Como, por exemplo, o caso de precisar retirar alguma égua do lote por bater em alguma outra. E, principalmente, por qual manejo de alimentação optar. Creep feeding ou lanchonete?
O nascimento..
Mas voltamos a falar do começo, pois sem isso não teremos as próximas fases e nem os próximos desafios. O nascimento, o momento mais esperado, aquela surpresa para avaliar imediatamente o sexo do mais novo integrante do haras. Mas não é só isso, precisamos saber se ele está com os parâmetros que se espera de um potro neonato “normal”.
A égua conseguiu parir sem alterações, ótimo! O umbigo foi rompido e o potro começou a vencer o maior desafio da vida dele: respirar por si só. O potro considerado normal com apenas 5 minutos de nascido já está na posição esternal. Além disso, os primeiros reflexos de sucção indicam que está tudo correndo muito bem.

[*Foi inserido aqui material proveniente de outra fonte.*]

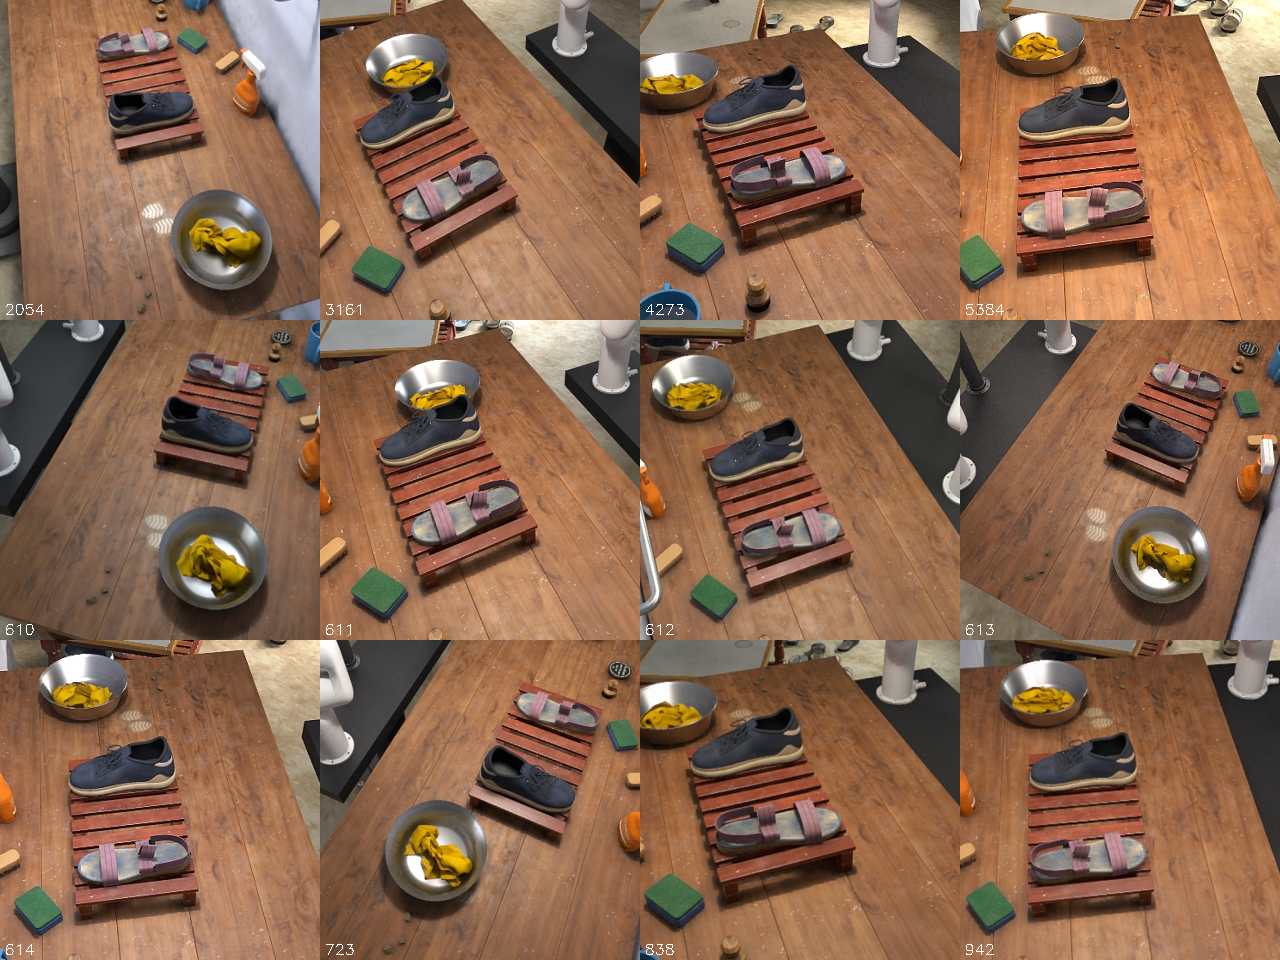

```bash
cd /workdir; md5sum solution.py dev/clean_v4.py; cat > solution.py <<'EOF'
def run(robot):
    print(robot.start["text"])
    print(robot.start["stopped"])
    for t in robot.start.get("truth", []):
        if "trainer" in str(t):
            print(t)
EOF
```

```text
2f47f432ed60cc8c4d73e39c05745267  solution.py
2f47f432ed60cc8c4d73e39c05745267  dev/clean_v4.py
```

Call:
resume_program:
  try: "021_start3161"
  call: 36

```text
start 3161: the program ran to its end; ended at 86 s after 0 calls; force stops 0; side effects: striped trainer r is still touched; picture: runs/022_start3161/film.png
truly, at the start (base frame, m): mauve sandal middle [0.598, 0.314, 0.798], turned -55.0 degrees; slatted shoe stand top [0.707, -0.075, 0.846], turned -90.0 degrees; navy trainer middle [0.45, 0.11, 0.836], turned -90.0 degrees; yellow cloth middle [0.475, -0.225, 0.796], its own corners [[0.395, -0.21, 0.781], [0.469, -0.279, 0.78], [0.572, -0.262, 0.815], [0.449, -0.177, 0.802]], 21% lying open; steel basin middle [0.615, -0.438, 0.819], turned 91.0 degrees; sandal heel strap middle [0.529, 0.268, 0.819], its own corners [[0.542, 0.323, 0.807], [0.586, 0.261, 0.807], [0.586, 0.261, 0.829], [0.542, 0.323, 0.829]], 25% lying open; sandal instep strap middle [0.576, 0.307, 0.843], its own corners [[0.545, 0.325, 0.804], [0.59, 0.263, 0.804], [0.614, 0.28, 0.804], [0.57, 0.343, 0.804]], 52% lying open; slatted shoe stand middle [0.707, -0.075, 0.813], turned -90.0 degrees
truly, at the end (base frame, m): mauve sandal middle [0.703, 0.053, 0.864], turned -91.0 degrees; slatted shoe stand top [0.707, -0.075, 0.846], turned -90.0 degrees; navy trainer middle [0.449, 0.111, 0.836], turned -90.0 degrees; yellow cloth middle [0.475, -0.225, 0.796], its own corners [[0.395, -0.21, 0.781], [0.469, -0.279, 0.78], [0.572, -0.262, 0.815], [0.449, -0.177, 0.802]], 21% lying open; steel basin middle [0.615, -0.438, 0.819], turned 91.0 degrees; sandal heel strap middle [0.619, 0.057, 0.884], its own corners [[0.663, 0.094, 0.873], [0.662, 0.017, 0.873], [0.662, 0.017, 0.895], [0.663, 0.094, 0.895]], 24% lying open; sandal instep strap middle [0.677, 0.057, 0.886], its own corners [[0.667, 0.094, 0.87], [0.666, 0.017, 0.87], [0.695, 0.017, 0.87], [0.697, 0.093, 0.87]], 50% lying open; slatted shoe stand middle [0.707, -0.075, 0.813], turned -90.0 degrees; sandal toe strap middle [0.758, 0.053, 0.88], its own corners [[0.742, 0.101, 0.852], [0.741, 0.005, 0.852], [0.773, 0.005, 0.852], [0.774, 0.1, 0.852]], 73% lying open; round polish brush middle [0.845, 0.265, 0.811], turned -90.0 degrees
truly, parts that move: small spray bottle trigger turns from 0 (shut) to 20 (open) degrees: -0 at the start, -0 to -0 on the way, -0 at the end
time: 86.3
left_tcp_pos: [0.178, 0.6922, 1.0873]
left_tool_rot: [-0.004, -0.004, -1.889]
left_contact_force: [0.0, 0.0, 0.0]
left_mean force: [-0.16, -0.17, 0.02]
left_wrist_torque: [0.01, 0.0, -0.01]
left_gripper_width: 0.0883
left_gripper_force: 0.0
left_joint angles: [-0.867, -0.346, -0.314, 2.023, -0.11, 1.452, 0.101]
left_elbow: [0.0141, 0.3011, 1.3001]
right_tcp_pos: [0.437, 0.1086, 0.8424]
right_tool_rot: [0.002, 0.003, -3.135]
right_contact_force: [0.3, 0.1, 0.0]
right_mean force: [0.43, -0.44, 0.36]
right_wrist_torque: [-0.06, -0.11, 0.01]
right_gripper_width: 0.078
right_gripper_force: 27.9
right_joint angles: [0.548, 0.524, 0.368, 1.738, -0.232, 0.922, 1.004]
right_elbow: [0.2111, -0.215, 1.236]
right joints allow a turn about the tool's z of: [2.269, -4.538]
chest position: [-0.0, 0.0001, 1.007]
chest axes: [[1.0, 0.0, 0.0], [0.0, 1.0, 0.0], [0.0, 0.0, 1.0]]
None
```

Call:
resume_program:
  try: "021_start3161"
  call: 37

Agora ele tem até uma hora para conseguir ficar em pé. Apoiando mesmo que parecendo não tão firme, mas permanecendo. Se acaso esse tempo começar a estender mais de uma hora após o nascimento, o potro neonato precisa de ajuda para ficar em pé. Sendo assim, a nossa intervenção será necessária, a qual vai dar uma força e apenas apoiá-lo.
Ficando em pé e com os reflexos de sucção, o potro já deve ir para perto da mãe – que se estiver sem alterações também estará de pé – para mamar. Ele tem que percorrer esse caminho em 2 horas após seu nascimento. Ou seja, temos mais uma hora para garantir que tudo esteja progredindo bem.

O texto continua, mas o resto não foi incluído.